Estonia’s most internationally visible innovation is e-Residency. Launched in 2014, the program allows non-residents to obtain a government-issued digital ID and run an Estonian company online in the EU.

By 2023, e-residents had created around 4,600 companies, about one-fifth of all new Estonian businesses that year. Around 38% of startups founded in 2023 were linked to e-residents. The programme generates roughly €67.4 million in taxes and fees annually, around 10 times the government’s investment.

Non-EU freelancers and founders can access the EU single market through Estonia without relocating by using digital infrastructure.

Estonia’s corporate tax system is designed to support business growth. Companies are not taxed on reinvested profits, but only when profits are distributed. This approach encourages long-term growth, particularly for startups.

Digital tools like the e-Tax Board reduce administrative work. This makes Estonia attractive to international entrepreneurs without aggressive tax competition.

Two success stories, not one

Despite the branding, Kattel cautions against treating Estonia’s digital government and startup ecosystem as a single story.

“There are two very different success stories,” he said. One is digital government, identity, access to public and private services, and secure infrastructure. “The other success story is around the startup environment, which has almost nothing to do with the government infrastructure.”

He argues that the startup boom was mainly driven by early private-sector successes like Skype. The sale of Skype in the early 2000s brought capital, experience, and global networks to Estonia. This group of entrepreneurs is sometimes called the “Skype mafia.”

“If you look at the first two or three generations of Estonian startups, almost all of them go back to Skype,” Kattel said. “That success showed it’s possible and in business, success breeds success.”

He adds that Estonia’s unicorns do not rely on government data systems for their central operations. “None of them use public health data or state databases,” he said. “In terms of infrastructure, these are almost entirely separate ecosystems.

Can the EU replicate Estonia?

Estonia’s model has influenced EU policy.

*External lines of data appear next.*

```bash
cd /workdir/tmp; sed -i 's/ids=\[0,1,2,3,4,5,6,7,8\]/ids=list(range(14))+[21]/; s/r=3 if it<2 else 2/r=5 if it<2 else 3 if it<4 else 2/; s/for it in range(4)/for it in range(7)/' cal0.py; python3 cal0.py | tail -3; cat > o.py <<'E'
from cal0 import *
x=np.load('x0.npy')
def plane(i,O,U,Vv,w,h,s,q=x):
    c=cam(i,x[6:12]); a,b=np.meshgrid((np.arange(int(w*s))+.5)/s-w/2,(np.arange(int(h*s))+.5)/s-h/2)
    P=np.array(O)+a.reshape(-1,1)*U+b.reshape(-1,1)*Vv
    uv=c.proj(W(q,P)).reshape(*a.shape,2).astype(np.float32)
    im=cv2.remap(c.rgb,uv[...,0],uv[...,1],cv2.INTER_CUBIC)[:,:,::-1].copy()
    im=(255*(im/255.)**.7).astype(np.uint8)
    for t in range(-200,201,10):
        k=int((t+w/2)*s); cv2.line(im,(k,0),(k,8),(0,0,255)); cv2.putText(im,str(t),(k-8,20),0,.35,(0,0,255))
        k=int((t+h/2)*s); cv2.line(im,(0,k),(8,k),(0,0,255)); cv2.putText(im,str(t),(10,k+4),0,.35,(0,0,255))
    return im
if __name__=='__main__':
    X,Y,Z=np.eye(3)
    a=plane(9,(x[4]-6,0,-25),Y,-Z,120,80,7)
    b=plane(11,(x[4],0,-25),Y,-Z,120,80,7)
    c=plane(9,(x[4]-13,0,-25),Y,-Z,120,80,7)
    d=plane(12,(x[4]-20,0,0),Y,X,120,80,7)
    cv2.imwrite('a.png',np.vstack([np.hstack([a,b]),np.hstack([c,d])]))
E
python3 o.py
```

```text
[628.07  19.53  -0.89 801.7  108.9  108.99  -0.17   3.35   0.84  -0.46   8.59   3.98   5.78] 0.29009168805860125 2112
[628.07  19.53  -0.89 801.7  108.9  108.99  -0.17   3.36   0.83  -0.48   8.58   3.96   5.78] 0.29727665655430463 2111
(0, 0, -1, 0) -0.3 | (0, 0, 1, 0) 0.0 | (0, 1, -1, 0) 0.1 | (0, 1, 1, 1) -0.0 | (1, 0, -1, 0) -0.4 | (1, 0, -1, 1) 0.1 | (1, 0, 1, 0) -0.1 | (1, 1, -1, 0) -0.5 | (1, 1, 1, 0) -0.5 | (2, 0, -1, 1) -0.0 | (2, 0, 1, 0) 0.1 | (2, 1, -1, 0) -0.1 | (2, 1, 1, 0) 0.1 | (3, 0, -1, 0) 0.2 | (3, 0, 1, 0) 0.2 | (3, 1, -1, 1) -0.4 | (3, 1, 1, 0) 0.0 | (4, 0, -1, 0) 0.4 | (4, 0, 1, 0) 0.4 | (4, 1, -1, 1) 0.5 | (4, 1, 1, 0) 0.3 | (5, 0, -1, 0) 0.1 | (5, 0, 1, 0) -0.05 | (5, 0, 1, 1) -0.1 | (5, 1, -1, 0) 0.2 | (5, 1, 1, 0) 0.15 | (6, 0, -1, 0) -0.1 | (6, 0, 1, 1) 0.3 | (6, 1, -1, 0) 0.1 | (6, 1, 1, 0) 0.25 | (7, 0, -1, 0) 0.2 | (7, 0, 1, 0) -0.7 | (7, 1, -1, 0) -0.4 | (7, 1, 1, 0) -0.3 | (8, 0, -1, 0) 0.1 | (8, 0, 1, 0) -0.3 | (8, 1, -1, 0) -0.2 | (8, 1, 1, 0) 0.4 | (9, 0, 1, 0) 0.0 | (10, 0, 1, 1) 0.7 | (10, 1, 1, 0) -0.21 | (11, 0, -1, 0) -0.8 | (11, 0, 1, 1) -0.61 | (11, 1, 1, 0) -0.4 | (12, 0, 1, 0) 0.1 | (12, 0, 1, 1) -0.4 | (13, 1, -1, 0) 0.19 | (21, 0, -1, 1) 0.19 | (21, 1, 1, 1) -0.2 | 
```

The Interoperable Europe Act, in force since 2024, and the European Interoperability Framework promote data sharing, digital identity, and cross-border interoperability. X-Road is open-source and is already used nationally in Finland and Iceland, with pilot projects in Germany.

It is technically possible to replicate Estonia’s model. However, political and institutional factors complicate the situation.

Estonia benefited from limited legacy IT systems, a centralised state and high trust in government. “There’s a ‘we got this’ mentality in small Nordic and Baltic countries,” Kattel said, noting that trust in state institutions is much higher than in many larger EU members.

In more diverse societies, he argues, centralised digital identity systems raise legitimate concerns. “For very good reasons, many EU countries are more reluctant to have identity in one place and trust the state with it,” he said, pointing to privacy risks and fears of political misuse.

The limits of EU-INC

Estonia’s success also exposes the limits of the EU’s single market. Despite decades of integration, companies still face 27 corporate regimes, fragmented digital services and national procurement systems.

“You still can’t just create a business once and operate everywhere, like in the US,” Kattel said. Even basic cross-border services stay disconnected. “If you’re an Italian citizen and go to a doctor in Belgium, that doctor has no idea who you are.”

For Kattel, the EU’s weakness lies not only in regulation but also in demand. “We have focused on supplying rules,” he said, “but we haven’t created EU-wide demand for services, technologies or procurement.”

Estonia shows what a coherent digital system can achieve within a single country. The EU is still far from functioning as a fully integrated economic space. The main challenge is not the lack of models but the need for political decisions that go beyond technology.